The signal is real and still net-positive every late year, but its quality **halved** post-2021
(crypto vol compressed, trends choppier). This is the same warning Track A raised, now quantified: the
edge is strongest 2019-2021 and merely *modest* in the 2022-26 regime.
**4) Leverage is a red herring; target-vol is the real dial — and it costs DD linearly.**
At tvol=20% on 60-80% crypto vol, positions stay **sub-1x** (avg gross 0.23×): the leverage cap
**never binds**. To deploy real leverage you raise target-vol; Sharpe stays ~1.0, DD scales:
| target_vol | avg gross | CAGR | Sharpe | maxDD |
|---|---|---|---|---|
| 20% | 0.23× | +14% | 1.00 | 19% |
| 40% | 0.45× | +28% | 1.00 | 35% |
| 60% | 0.68× | +40% | 1.00 | 48% |
| 80% | 0.90× | +50% | 1.00 | 60% |
| 100% | 1.12× | +58% | 0.99 | 69% |
## Verdict — is this a deployable earning system?
**Yes as a risk-adjusted system; NO as a fast path to €50/day on €2000.**
- This is the **first post-reset config that is genuinely robust**: Sharpe ~1.0 (long-flat 1.3),
positive every year 2018-2026, robust across grid/horizon/fee, on both assets, on certified data,
with honest no-look-ahead accounting.

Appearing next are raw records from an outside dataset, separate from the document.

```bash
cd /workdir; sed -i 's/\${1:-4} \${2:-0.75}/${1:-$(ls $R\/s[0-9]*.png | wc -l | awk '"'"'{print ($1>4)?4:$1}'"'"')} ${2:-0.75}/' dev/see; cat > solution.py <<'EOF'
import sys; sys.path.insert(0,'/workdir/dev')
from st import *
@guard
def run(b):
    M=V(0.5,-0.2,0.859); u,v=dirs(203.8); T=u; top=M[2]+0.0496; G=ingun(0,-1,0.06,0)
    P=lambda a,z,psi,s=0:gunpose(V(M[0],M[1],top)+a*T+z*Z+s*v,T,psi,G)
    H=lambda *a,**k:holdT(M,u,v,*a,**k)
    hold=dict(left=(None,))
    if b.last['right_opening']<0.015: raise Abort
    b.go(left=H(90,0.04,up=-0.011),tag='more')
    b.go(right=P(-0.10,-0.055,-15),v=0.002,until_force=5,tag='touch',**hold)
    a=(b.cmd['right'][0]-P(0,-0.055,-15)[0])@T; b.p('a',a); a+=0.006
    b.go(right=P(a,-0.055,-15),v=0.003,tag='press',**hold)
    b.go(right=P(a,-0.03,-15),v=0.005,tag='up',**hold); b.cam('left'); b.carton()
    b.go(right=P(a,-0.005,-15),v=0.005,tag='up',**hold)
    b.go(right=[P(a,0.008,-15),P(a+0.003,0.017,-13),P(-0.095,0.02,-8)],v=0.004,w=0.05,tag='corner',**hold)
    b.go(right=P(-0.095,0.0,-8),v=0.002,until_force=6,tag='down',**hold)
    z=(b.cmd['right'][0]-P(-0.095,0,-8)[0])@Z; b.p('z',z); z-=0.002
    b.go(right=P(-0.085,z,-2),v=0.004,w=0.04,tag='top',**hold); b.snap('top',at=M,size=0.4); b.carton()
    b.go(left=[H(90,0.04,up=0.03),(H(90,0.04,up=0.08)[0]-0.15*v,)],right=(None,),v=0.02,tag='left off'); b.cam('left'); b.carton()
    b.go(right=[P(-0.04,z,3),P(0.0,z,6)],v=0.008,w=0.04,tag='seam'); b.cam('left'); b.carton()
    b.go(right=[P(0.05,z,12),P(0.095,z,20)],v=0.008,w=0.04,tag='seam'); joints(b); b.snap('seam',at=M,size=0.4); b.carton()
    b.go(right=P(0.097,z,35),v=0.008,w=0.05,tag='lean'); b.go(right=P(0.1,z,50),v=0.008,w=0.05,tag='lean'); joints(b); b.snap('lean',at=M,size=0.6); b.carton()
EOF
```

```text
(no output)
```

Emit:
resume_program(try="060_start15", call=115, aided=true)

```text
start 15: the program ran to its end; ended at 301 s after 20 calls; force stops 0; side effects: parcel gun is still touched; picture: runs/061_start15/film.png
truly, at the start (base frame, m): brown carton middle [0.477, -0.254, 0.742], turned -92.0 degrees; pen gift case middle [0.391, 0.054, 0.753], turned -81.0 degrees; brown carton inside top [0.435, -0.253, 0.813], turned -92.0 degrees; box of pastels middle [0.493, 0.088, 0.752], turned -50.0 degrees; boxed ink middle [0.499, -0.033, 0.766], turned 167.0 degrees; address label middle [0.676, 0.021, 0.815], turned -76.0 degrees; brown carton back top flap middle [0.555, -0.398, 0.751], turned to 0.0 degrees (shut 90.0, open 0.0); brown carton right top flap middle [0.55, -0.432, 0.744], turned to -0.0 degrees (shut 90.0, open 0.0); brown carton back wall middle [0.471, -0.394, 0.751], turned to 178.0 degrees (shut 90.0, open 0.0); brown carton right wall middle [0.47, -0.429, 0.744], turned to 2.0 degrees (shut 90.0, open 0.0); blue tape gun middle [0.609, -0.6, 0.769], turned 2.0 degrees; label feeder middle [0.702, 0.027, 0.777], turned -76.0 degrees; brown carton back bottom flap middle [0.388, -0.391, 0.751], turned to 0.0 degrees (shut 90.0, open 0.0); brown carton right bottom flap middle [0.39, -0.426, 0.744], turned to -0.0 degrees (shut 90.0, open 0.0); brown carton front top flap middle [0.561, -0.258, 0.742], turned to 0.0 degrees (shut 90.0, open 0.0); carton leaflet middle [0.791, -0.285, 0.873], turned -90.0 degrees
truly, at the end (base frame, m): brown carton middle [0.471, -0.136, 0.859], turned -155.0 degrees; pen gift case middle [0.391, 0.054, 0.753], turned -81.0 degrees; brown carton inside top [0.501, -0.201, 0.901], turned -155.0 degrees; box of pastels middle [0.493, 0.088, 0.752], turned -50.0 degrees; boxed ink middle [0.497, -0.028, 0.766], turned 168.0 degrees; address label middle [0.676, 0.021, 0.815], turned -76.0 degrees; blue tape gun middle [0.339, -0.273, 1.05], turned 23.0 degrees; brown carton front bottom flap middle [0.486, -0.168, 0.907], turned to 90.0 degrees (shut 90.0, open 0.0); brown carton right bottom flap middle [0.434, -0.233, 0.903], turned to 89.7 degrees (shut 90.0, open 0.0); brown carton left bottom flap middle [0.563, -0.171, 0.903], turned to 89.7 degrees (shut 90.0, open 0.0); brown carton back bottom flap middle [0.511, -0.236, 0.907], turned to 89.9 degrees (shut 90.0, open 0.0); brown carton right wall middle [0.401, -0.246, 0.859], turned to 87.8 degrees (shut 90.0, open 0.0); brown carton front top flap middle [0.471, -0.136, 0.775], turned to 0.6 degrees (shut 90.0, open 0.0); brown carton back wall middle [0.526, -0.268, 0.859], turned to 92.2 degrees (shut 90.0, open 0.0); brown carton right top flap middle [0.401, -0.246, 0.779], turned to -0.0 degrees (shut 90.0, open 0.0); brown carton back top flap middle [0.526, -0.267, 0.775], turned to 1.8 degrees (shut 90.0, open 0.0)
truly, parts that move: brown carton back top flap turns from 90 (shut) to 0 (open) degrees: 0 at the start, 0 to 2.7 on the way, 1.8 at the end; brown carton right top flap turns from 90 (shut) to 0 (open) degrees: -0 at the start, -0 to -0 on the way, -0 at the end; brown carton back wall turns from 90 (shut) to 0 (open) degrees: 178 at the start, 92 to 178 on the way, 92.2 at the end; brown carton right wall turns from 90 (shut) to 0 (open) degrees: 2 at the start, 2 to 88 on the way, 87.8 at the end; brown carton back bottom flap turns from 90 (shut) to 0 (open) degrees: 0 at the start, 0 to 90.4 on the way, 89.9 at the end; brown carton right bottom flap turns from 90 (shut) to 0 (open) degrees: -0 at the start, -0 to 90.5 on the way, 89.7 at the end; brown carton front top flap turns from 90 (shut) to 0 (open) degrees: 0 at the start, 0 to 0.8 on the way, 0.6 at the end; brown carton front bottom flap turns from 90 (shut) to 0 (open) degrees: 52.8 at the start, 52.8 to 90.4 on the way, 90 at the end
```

It is a real, deployable trend portfolio and a clear
improvement over Track A's lucky single cells. The thesis (DD reduction → leverageable, diversifiable)
is **confirmed**.
- **But the earnings are modest.** Headline (tvol20%, 2x cap, LS): CAGR **+14.2%**, DD 19% ⇒ steady-state
**~€0.73/day on €2000**. To average **€50/day at this CAGR you need ~€137k capital**, not €2000.
- **Leverage can't close the gap cheaply.** Pushing target-vol to 80% gives CAGR ~50% (DD **60%**) — and
at €2000, 50%/yr is still only ~€2.7/day in steady state. Reaching €50/day in 1-2 years from €2000
would require both heavy leverage (DD 60-70%, near-ruin) **and** lucky path — not a sane plan.
- **Regime risk:** the edge is much weaker post-2021 (Sharpe 0.57 LATE). Deploy sized for the LATE
regime, not the EARLY one.
**Recommendation:** treat this as the **core risk engine** (compounding ~14%/yr at DD<20%, or
long-flat ~16%/yr at DD 13%), deployable now at low size to validate live execution. It grows €2000,
but to *€50/day* the lever is **capital + time**, not leverage. Realistic near-term: ~€0.7-1.5/day on
€2000; €50/day needs ~€70-140k or a second uncorrelated edge stacked on top.
## Deliverable
`scripts/research/trackD_trendport.py` — self-contained, prints B&H benchmark, broad scan, grid
robustness, horizon robustness, walk-forward early/late, fee+leverage sweep, headline config per-year,
and the path-to-€50/day table. Reusable building blocks (vol-targeting, target→equity, portfolio).